Lacy was a columnist at TechCrunch until November 19, 2011.

She is the author of 3 books: Once You're Lucky, Twice You're Good (2008), which also goes under the title The Stories of Facebook, Youtube and Myspace; Brilliant, Crazy, Cocky: How the Top 1% of Entrepreneurs Profit from Global Chaos (2011); and A Uterus Is A Feature, Not A Bug (2017).

===PandoDaily===
In 2012, Lacy founded technology news site PandoDaily with a reported $2.5m investment from investors including Marc Andreessen, Peter Thiel, Tony Hsieh, David Sze, Jim Breyer, Reid Hoffman, Chris Dixon and Josh Kopelman. The site consisted of a daily technology blog and a monthly event series entitled "PandoMonthly".

A series of emails from 2012 indicated Lacy was involved in a dispute regarding an event PandoDaily hosted in 2012 at event space Cross Campus in Los Angeles.

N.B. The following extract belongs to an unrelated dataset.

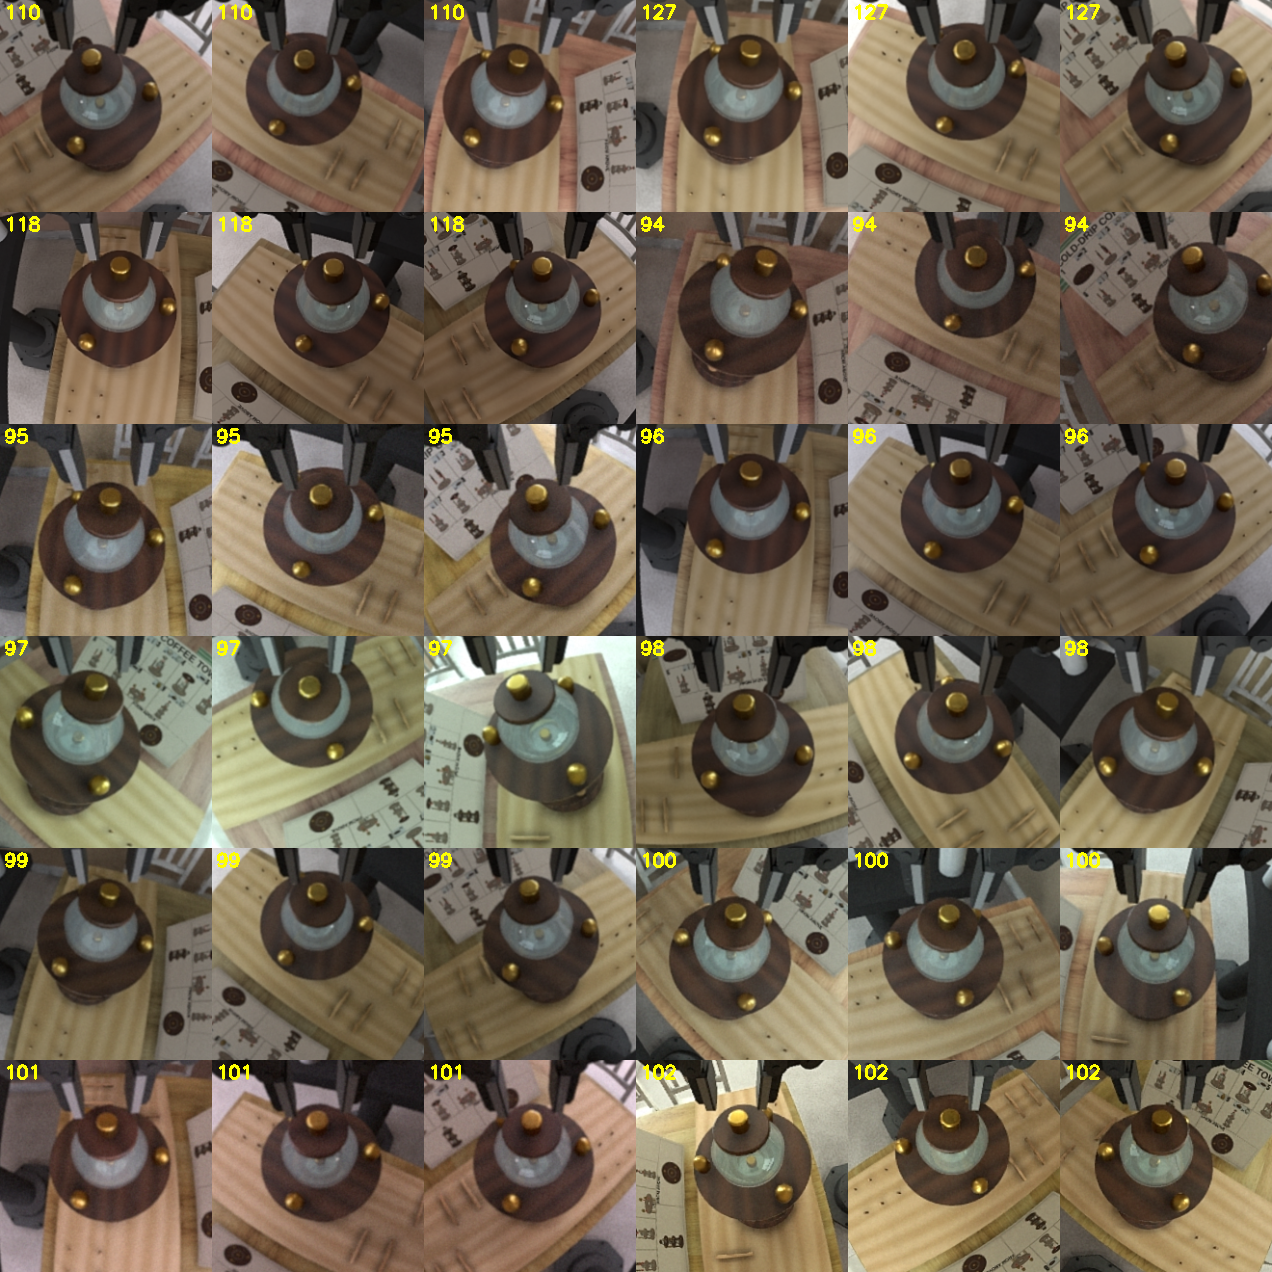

On November 17, 2014, then-Uber executive Emil Michael allegedly said Uber should consider hiring a team of opposition researchers to dig up dirt on critics in the media including Lacy, and suggested a $1 million smear campaign, after PandoDaily featured a story criticizing the misogynist practices and culture of Uber.

On October 23, 2019, Lacy sold PandoDaily to BuySellAds. Lacy cites the history of harassment, threats, and betrayals she saw and experienced in the Silicon Valley area as the reason for her exit.

===Chairman Mom===
Lacy co-founded Chairman Mom, a subscription-based question-and-answer forum targeted at working mothers, in April 2018.

=== Best Bookstore ===
Lacy is a co-founder, with her domestic partner Paul Carr, of The Best Bookstore, which has two locations in Palm Springs (opened 2022) and San Francisco's Union Square (opened 2025). Lacy and Carr say they think of the bookstore like a startup and hope to grow it into a large national chain.

== Recognition ==
In 2012, Forbes named Lacy one of the top 20 most influential businesswomen in the world.